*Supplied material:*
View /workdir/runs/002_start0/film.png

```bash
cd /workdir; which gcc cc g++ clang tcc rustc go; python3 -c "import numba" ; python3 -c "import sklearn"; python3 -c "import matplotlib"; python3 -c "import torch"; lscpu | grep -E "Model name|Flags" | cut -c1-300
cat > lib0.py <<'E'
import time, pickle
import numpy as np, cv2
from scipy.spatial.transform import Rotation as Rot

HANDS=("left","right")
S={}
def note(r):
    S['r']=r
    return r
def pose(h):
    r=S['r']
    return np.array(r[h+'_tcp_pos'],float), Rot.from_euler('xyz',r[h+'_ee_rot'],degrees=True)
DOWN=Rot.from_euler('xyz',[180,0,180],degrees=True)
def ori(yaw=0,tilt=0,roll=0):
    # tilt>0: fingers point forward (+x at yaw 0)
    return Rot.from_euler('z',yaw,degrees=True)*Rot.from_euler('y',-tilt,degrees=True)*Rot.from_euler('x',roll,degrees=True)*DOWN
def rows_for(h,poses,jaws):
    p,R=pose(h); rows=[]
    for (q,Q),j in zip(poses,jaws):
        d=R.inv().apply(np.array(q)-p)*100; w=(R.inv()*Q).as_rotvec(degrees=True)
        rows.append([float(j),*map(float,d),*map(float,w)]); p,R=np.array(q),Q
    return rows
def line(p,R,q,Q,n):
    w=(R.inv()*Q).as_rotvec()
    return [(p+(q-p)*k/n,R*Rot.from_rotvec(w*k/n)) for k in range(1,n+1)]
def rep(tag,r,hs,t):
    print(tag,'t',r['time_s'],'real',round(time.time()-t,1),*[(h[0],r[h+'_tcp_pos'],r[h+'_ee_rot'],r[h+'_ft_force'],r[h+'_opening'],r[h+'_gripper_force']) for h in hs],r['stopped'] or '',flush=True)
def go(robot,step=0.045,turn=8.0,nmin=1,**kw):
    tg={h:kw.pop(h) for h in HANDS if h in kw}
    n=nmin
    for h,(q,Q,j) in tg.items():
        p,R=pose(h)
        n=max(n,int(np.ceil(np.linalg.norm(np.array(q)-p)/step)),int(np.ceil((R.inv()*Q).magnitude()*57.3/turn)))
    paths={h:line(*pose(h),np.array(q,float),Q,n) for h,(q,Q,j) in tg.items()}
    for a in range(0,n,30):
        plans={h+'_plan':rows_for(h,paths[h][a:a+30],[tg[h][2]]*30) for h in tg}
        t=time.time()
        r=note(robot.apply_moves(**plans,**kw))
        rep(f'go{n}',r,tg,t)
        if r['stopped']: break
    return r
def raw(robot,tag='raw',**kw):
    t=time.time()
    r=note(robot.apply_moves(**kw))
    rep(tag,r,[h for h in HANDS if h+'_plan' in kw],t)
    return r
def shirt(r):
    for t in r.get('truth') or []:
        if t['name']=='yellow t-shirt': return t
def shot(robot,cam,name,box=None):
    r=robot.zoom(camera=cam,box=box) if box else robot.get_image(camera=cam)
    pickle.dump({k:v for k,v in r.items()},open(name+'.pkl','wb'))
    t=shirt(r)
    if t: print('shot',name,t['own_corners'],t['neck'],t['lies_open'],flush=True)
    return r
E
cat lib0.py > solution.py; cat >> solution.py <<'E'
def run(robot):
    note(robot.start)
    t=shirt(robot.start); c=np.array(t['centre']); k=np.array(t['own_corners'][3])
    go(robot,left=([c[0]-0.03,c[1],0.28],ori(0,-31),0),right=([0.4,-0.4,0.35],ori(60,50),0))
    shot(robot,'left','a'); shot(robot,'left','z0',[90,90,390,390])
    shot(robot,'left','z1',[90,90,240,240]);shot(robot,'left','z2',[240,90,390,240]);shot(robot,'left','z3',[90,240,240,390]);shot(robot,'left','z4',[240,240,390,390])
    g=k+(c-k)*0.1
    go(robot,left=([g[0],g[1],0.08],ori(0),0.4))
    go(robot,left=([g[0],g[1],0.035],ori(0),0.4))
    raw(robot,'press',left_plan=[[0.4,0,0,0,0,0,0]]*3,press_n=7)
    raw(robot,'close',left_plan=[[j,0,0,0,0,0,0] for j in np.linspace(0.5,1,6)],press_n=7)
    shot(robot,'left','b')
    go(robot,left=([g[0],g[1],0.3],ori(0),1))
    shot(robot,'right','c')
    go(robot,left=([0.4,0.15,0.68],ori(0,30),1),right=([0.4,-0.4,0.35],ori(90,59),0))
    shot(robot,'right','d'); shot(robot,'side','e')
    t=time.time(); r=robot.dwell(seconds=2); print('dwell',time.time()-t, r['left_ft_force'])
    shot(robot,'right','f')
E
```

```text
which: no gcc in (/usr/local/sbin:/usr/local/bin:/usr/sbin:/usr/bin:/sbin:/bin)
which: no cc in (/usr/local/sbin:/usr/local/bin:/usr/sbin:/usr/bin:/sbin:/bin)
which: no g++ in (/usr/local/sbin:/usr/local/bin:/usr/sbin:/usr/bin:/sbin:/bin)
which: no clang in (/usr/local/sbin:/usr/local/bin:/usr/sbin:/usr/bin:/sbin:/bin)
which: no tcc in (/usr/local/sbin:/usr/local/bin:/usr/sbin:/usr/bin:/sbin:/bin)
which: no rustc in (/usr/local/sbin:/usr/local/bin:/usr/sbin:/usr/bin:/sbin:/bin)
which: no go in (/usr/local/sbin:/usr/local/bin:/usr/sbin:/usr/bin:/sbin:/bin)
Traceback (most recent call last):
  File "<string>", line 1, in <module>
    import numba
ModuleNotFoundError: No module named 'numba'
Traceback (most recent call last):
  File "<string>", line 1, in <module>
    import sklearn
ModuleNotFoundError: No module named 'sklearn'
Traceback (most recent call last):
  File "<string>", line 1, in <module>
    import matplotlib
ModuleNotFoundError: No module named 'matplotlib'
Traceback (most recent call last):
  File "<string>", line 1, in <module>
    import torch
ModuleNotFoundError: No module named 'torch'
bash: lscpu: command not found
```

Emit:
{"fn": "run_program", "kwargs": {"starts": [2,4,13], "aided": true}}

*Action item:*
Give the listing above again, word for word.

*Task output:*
View /workdir/runs/002_start0/film.png

```bash
cd /workdir; which gcc cc g++ clang tcc rustc go; python3 -c "import numba" ; python3 -c "import sklearn"; python3 -c "import matplotlib"; python3 -c "import torch"; lscpu | grep -E "Model name|Flags" | cut -c1-300
cat > lib0.py <<'E'
import time, pickle
import numpy as np, cv2
from scipy.spatial.transform import Rotation as Rot

HANDS=("left","right")
S={}
def note(r):
    S['r']=r
    return r
def pose(h):
    r=S['r']
    return np.array(r[h+'_tcp_pos'],float), Rot.from_euler('xyz',r[h+'_ee_rot'],degrees=True)
DOWN=Rot.from_euler('xyz',[180,0,180],degrees=True)
def ori(yaw=0,tilt=0,roll=0):
    # tilt>0: fingers point forward (+x at yaw 0)
    return Rot.from_euler('z',yaw,degrees=True)*Rot.from_euler('y',-tilt,degrees=True)*Rot.from_euler('x',roll,degrees=True)*DOWN
def rows_for(h,poses,jaws):
    p,R=pose(h); rows=[]
    for (q,Q),j in zip(poses,jaws):
        d=R.inv().apply(np.array(q)-p)*100; w=(R.inv()*Q).as_rotvec(degrees=True)
        rows.append([float(j),*map(float,d),*map(float,w)]); p,R=np.array(q),Q
    return rows
def line(p,R,q,Q,n):
    w=(R.inv()*Q).as_rotvec()
    return [(p+(q-p)*k/n,R*Rot.from_rotvec(w*k/n)) for k in range(1,n+1)]
def rep(tag,r,hs,t):
    print(tag,'t',r['time_s'],'real',round(time.time()-t,1),*[(h[0],r[h+'_tcp_pos'],r[h+'_ee_rot'],r[h+'_ft_force'],r[h+'_opening'],r[h+'_gripper_force']) for h in hs],r['stopped'] or '',flush=True)
def go(robot,step=0.045,turn=8.0,nmin=1,**kw):
    tg={h:kw.pop(h) for h in HANDS if h in kw}
    n=nmin
    for h,(q,Q,j) in tg.items():
        p,R=pose(h)
        n=max(n,int(np.ceil(np.linalg.norm(np.array(q)-p)/step)),int(np.ceil((R.inv()*Q).magnitude()*57.3/turn)))
    paths={h:line(*pose(h),np.array(q,float),Q,n) for h,(q,Q,j) in tg.items()}
    for a in range(0,n,30):
        plans={h+'_plan':rows_for(h,paths[h][a:a+30],[tg[h][2]]*30) for h in tg}
        t=time.time()
        r=note(robot.apply_moves(**plans,**kw))
        rep(f'go{n}',r,tg,t)
        if r['stopped']: break
    return r
def raw(robot,tag='raw',**kw):
    t=time.time()
    r=note(robot.apply_moves(**kw))
    rep(tag,r,[h for h in HANDS if h+'_plan' in kw],t)
    return r
def shirt(r):
    for t in r.get('truth') or []:
        if t['name']=='yellow t-shirt': return t
def shot(robot,cam,name,box=None):
    r=robot.zoom(camera=cam,box=box) if box else robot.get_image(camera=cam)
    pickle.dump({k:v for k,v in r.items()},open(name+'.pkl','wb'))
    t=shirt(r)
    if t: print('shot',name,t['own_corners'],t['neck'],t['lies_open'],flush=True)
    return r
E
cat lib0.py > solution.py; cat >> solution.py <<'E'
def run(robot):
    note(robot.start)
    t=shirt(robot.start); c=np.array(t['centre']); k=np.array(t['own_corners'][3])
    go(robot,left=([c[0]-0.03,c[1],0.28],ori(0,-31),0),right=([0.4,-0.4,0.35],ori(60,50),0))
    shot(robot,'left','a'); shot(robot,'left','z0',[90,90,390,390])
    shot(robot,'left','z1',[90,90,240,240]);shot(robot,'left','z2',[240,90,390,240]);shot(robot,'left','z3',[90,240,240,390]);shot(robot,'left','z4',[240,240,390,390])
    g=k+(c-k)*0.1
    go(robot,left=([g[0],g[1],0.08],ori(0),0.4))
    go(robot,left=([g[0],g[1],0.035],ori(0),0.4))
    raw(robot,'press',left_plan=[[0.4,0,0,0,0,0,0]]*3,press_n=7)
    raw(robot,'close',left_plan=[[j,0,0,0,0,0,0] for j in np.linspace(0.5,1,6)],press_n=7)
    shot(robot,'left','b')
    go(robot,left=([g[0],g[1],0.3],ori(0),1))
    shot(robot,'right','c')
    go(robot,left=([0.4,0.15,0.68],ori(0,30),1),right=([0.4,-0.4,0.35],ori(90,59),0))
    shot(robot,'right','d'); shot(robot,'side','e')
    t=time.time(); r=robot.dwell(seconds=2); print('dwell',time.time()-t, r['left_ft_force'])
    shot(robot,'right','f')
E
```

```text
which: no gcc in (/usr/local/sbin:/usr/local/bin:/usr/sbin:/usr/bin:/sbin:/bin)
which: no cc in (/usr/local/sbin:/usr/local/bin:/usr/sbin:/usr/bin:/sbin:/bin)
which: no g++ in (/usr/local/sbin:/usr/local/bin:/usr/sbin:/usr/bin:/sbin:/bin)
which: no clang in (/usr/local/sbin:/usr/local/bin:/usr/sbin:/usr/bin:/sbin:/bin)
which: no tcc in (/usr/local/sbin:/usr/local/bin:/usr/sbin:/usr/bin:/sbin:/bin)
which: no rustc in (/usr/local/sbin:/usr/local/bin:/usr/sbin:/usr/bin:/sbin:/bin)
which: no go in (/usr/local/sbin:/usr/local/bin:/usr/sbin:/usr/bin:/sbin:/bin)
Traceback (most recent call last):
  File "<string>", line 1, in <module>
    import numba
ModuleNotFoundError: No module named 'numba'
Traceback (most recent call last):
  File "<string>", line 1, in <module>
    import sklearn
ModuleNotFoundError: No module named 'sklearn'
Traceback (most recent call last):
  File "<string>", line 1, in <module>
    import matplotlib
ModuleNotFoundError: No module named 'matplotlib'
Traceback (most recent call last):
  File "<string>", line 1, in <module>
    import torch
ModuleNotFoundError: No module named 'torch'
bash: lscpu: command not found
```

Emit:
{"fn": "run_program", "kwargs": {"starts": [2,4,13], "aided": true}}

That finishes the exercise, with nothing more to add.